Portrait Imperfect is notable for the way it foregrounds the voice, with Elodia's sensitive and insightful lyric writing taking center stage on most tracks. Dickson's singing, with its airy expressivity, has a way of guiding Elodia's creative ruminations throughout the album. "I love the drums, and most of my first musical heroes were drummers," says Elodia, "but I also have a deep and abiding love for language. I studied English literature in college in addition to music, and these days I find myself perhaps just as inspired by the writings of Fernando Pessoa, Jane Hirschfield and Natasha Shüll as I am by the drumming of Terri Lyne Carrington, John Hollenbeck and Deantoni Parks. For this project in particular, I was inspired by texts such as Neil Postman's Amusing Ourselves To Death, Susan Sontag's On Photography, and Byung Chul-Han's Good Entertainment, each of which provides a unique perspective on how we might conceptualize our digitally-mediated subjectivities"

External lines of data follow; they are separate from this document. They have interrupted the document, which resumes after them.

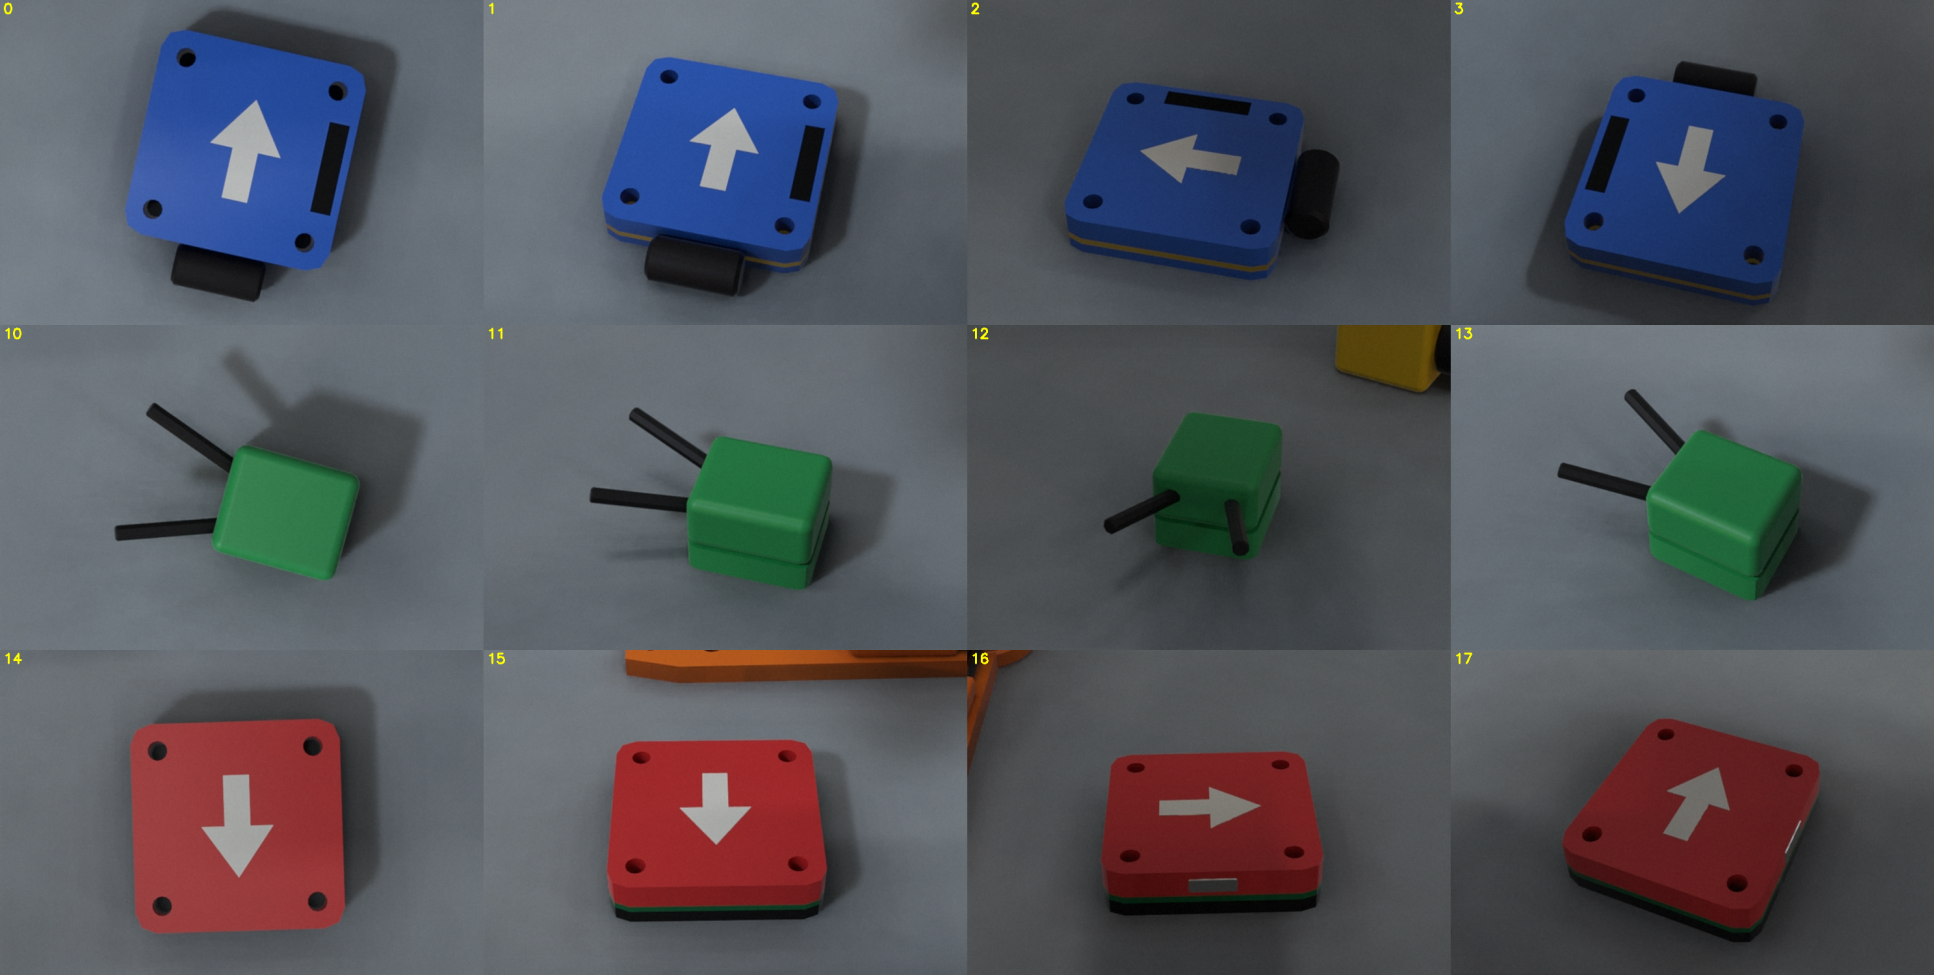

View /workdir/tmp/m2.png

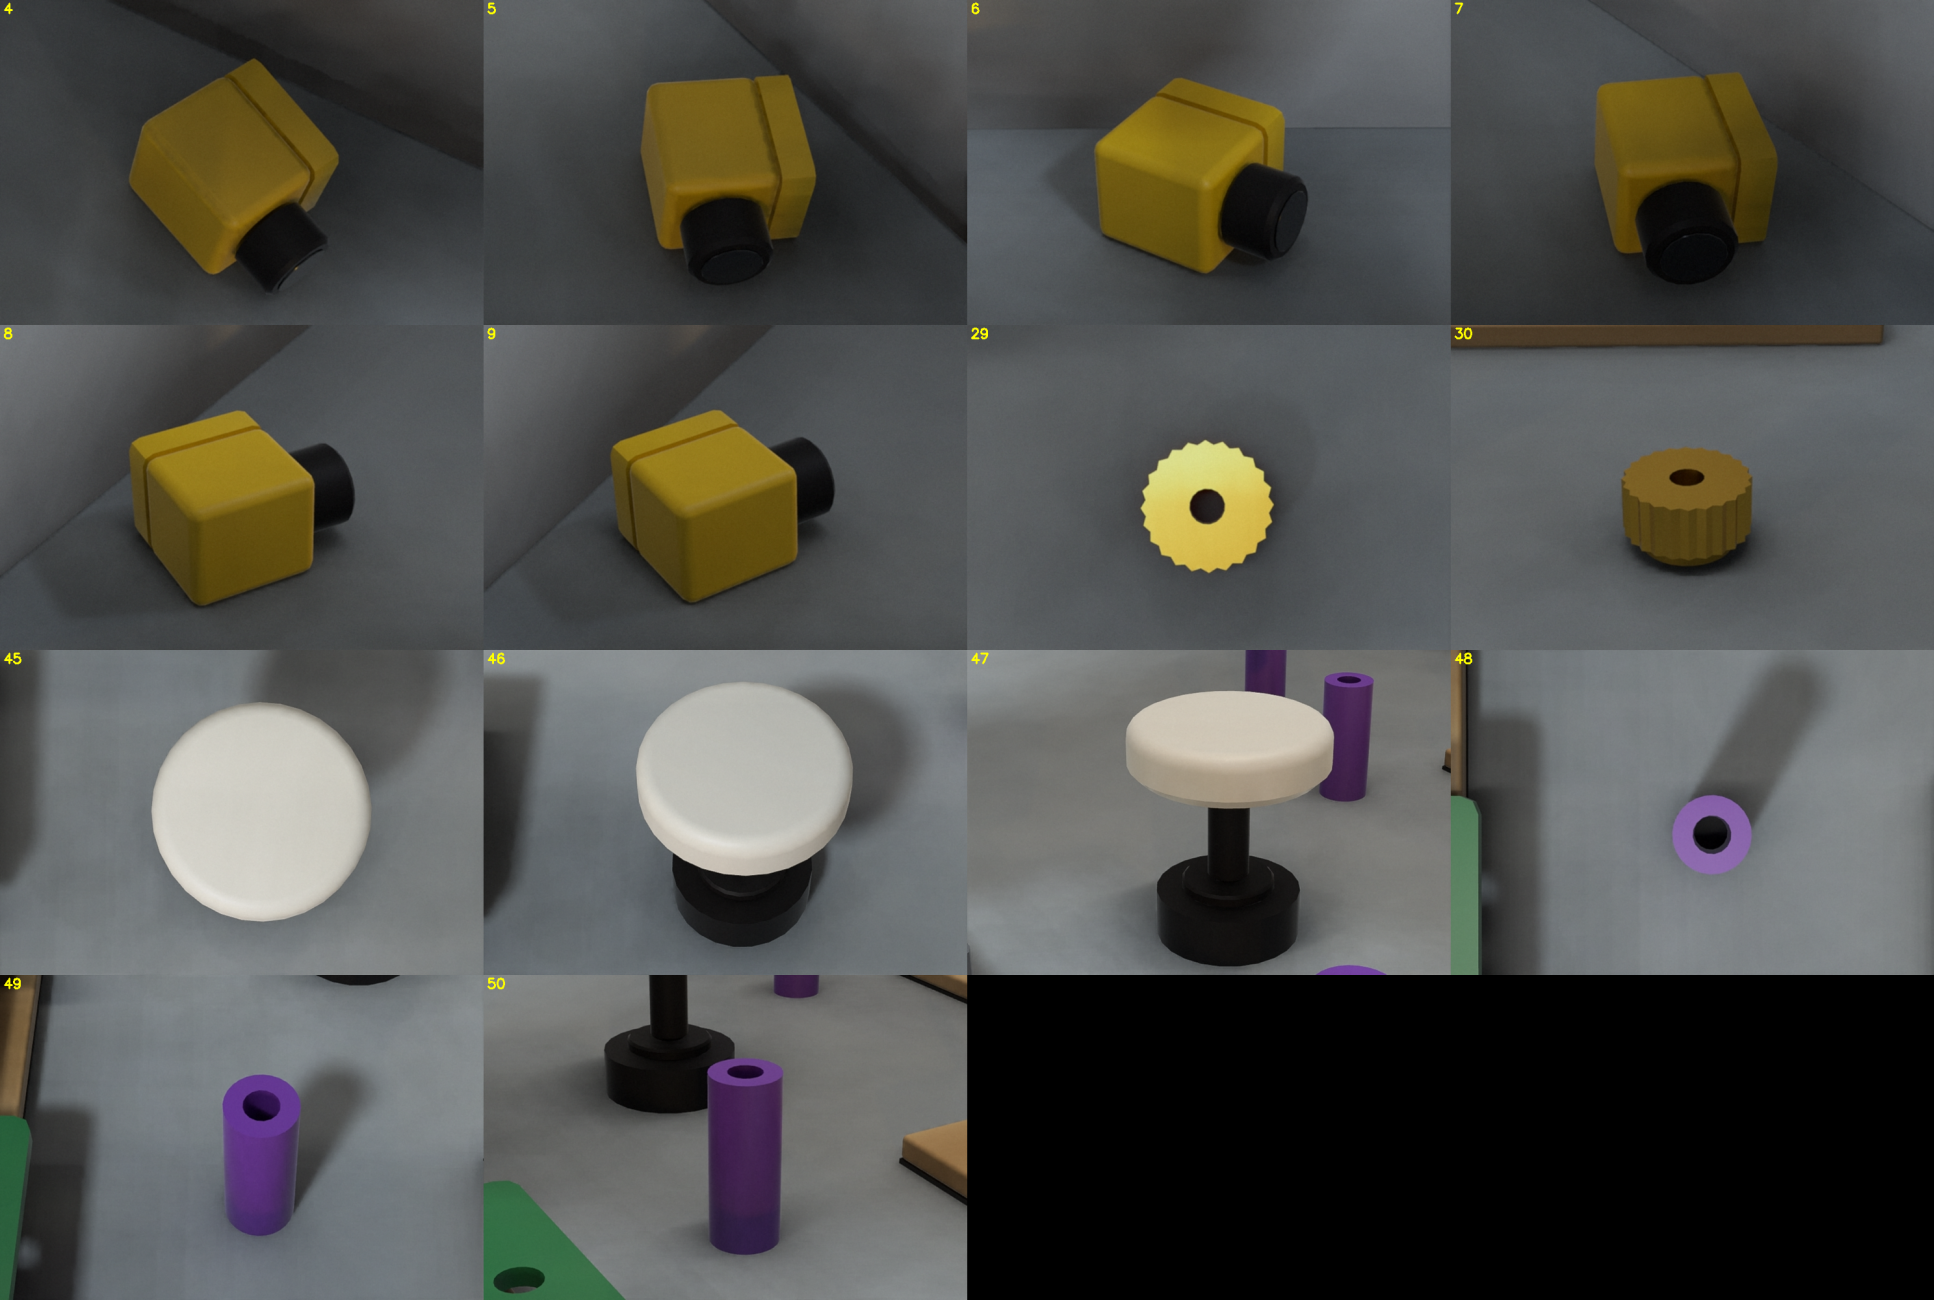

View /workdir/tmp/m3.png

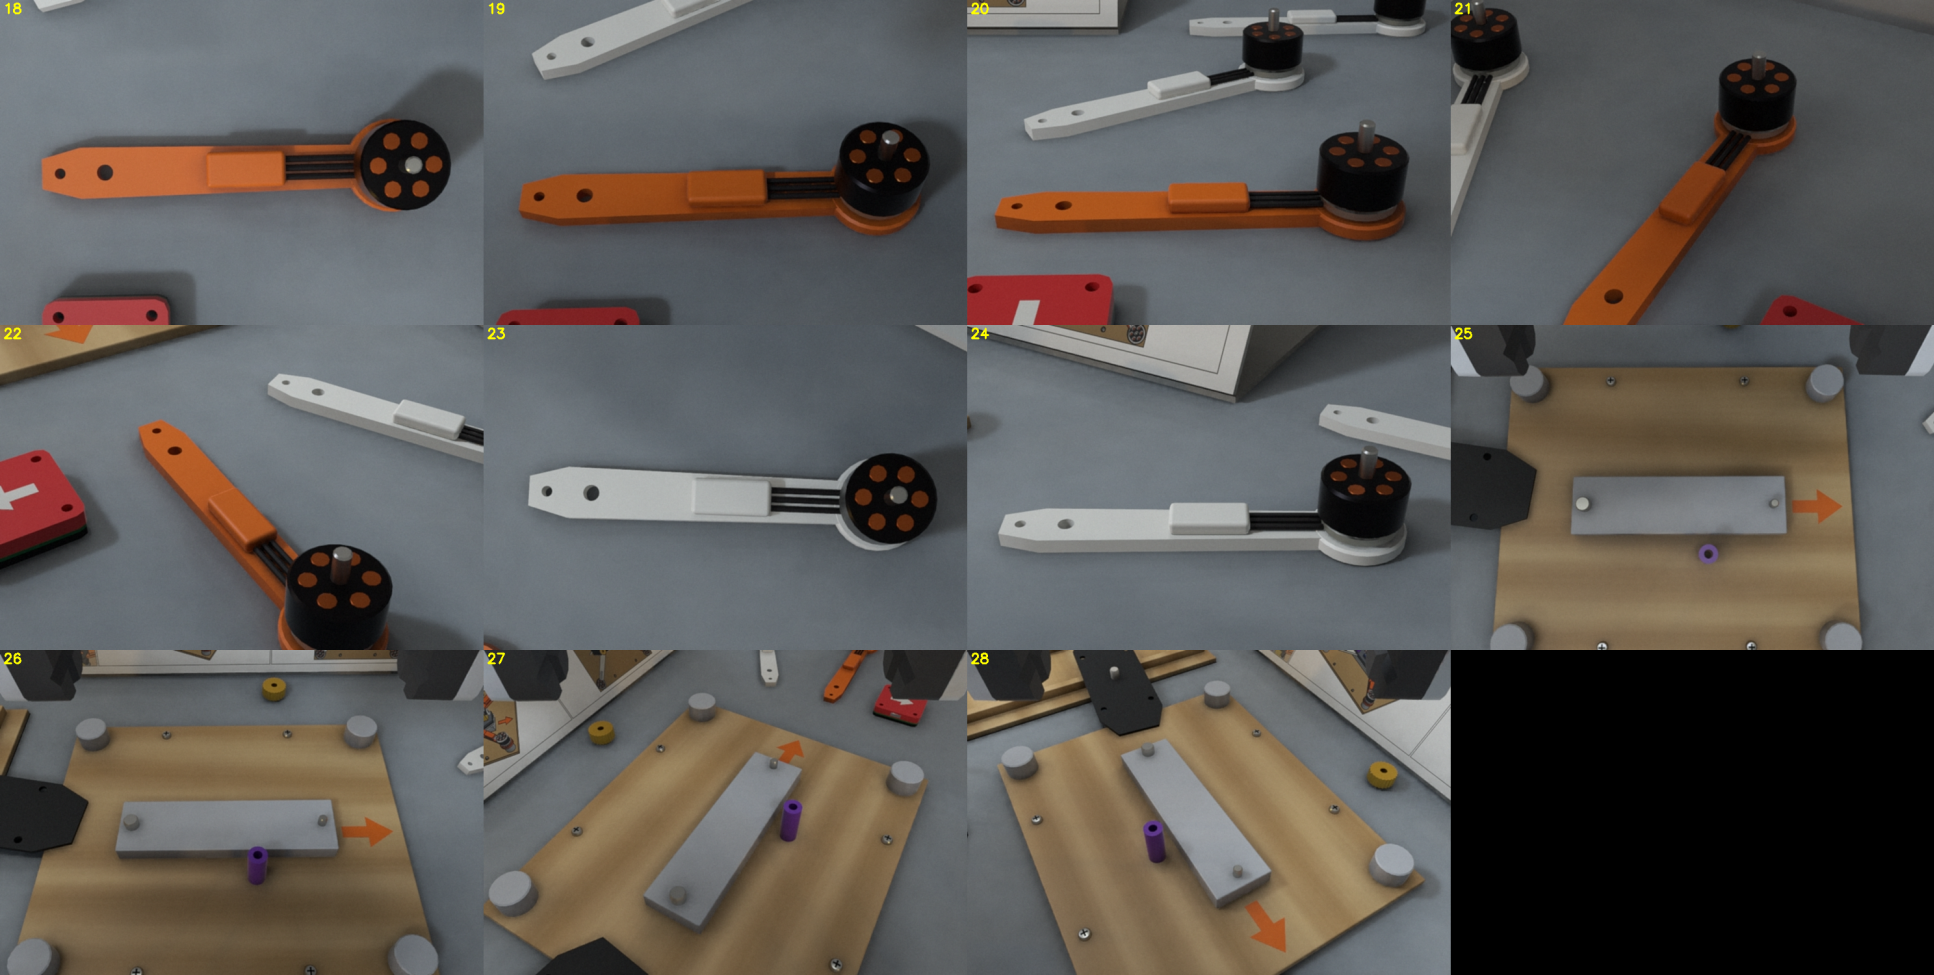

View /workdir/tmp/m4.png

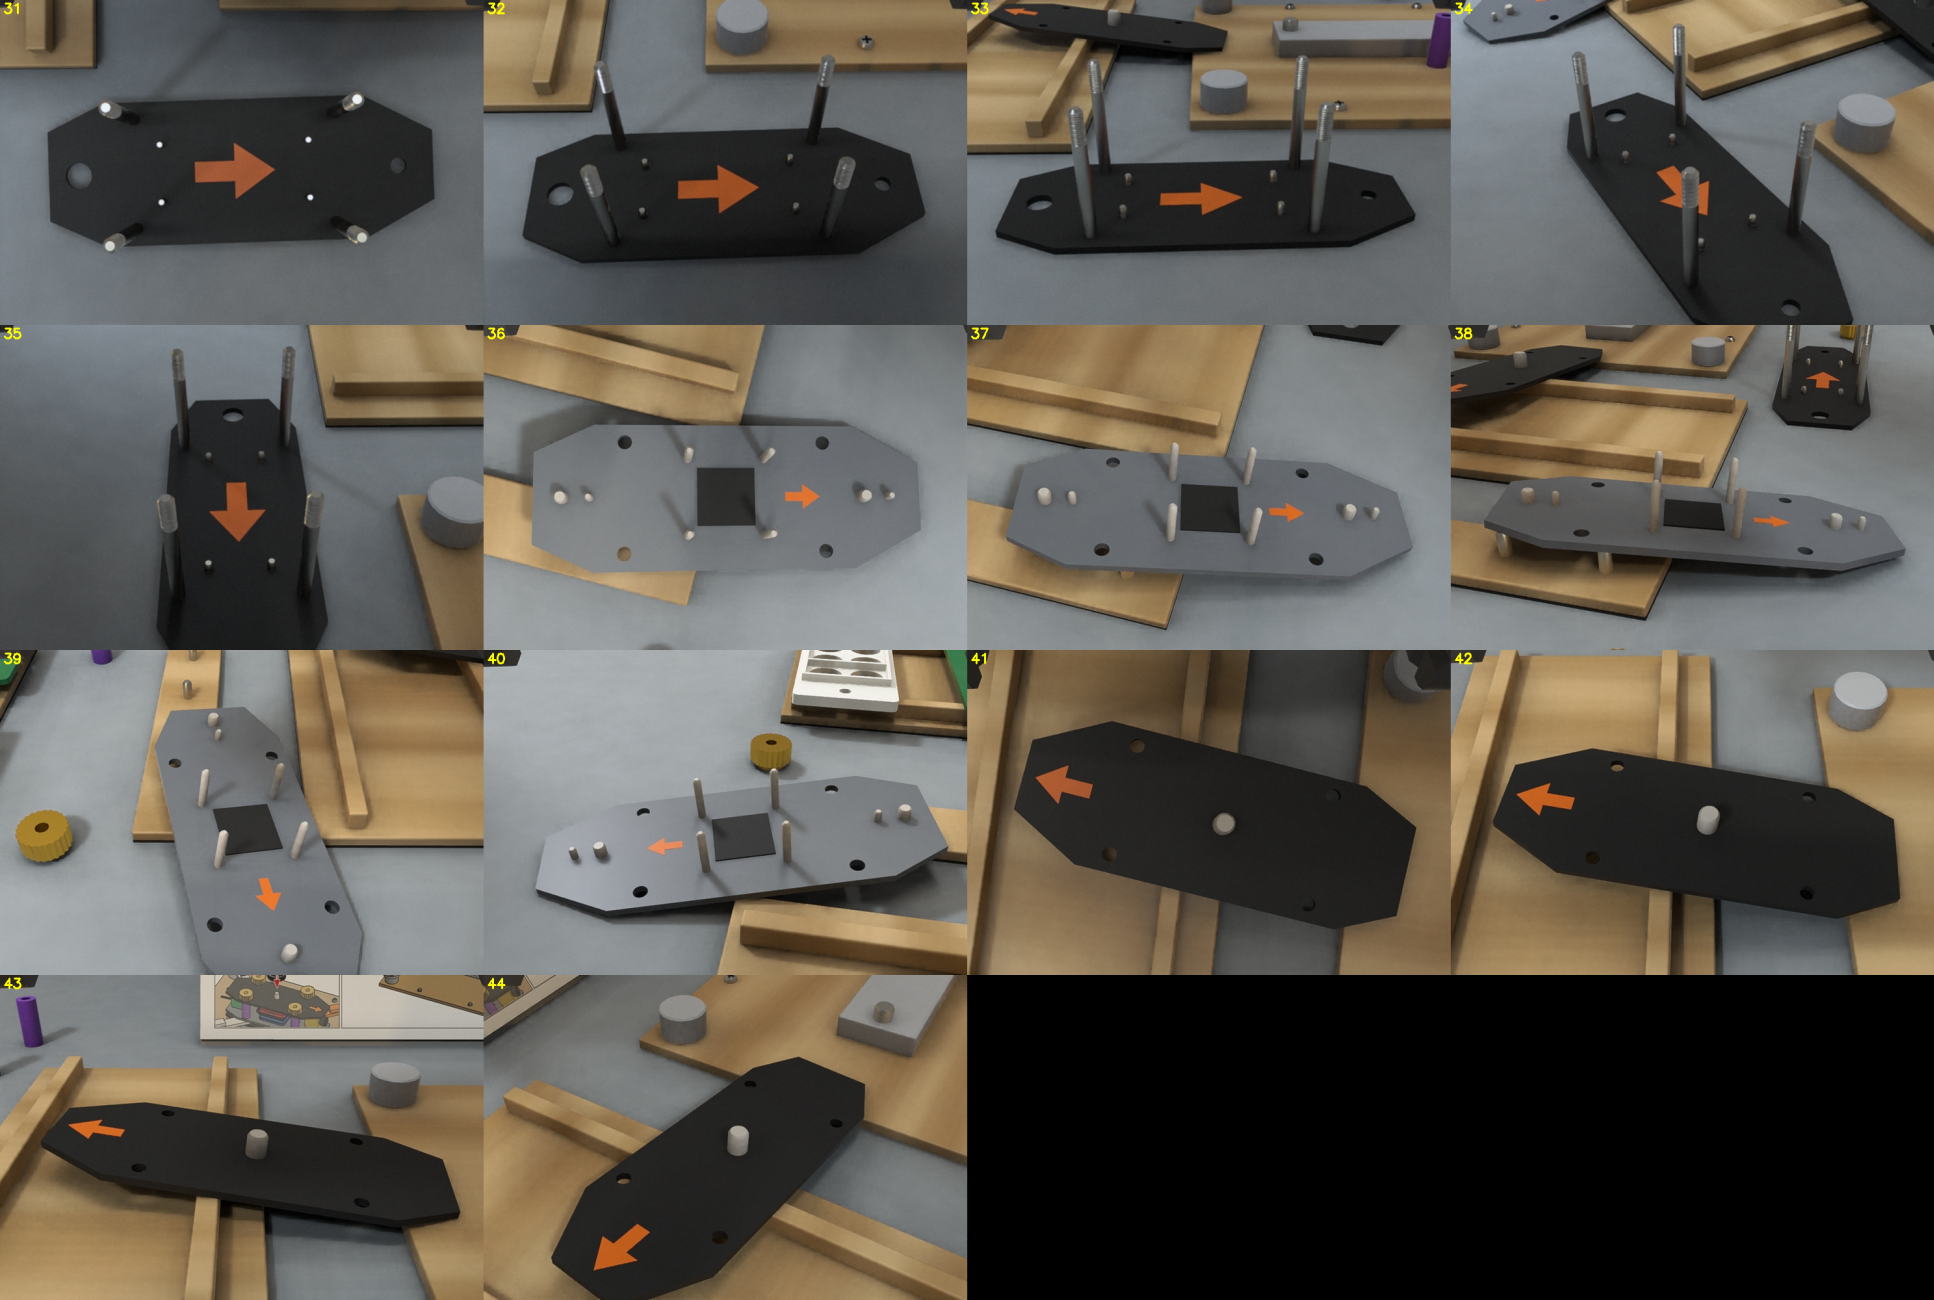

These literary influences are apparent throughout Portrait Imperfect, in lyrical references to the "spotless decay" of digital archives, the "placeless modernity and pageantry" of social networking, and the "contingencies of salvation" that are woven into our productivity-obsessed culture.

"I'm continually asking questions about the affordances of digital technologies - both in regard to how we live our lives, but also in thinking about the role of music and art in our hyper-connected moment. In what ways do these technologies propagate an increasingly avaricious and materialist cultural disposition? And how, as musicians and artists, might we be able to both attend to and challenge that way of relating to the world?"

Based in Brooklyn, composer-drummer Chase Elodia has garnered critical acclaim since his move to New York in Fall 2019. In 2021 he received ASCAP's Young Jazz Composers Award for his song "The World Is Now Your Own," composed in honor of the birth of pianist Glenn Zaleski and violinist Tomoko Omura's child. In July 2020, he received a grant from the Boulder County Arts Association to record his forthcoming debut album Portrait Imperfect.

He was also awarded the MacDowell Artist Residency Fellowship for Spring 2022. In addition to his own projects, Chase has shared the stage with Emma Frank, Morgan Guerin and Allegra Krieger. He performs regularly with the Alex Hamburger Quartet and the ensemble Echoes. His writing has been published in Music & Literature, Drum! Magazine and the Percussive Arts Society.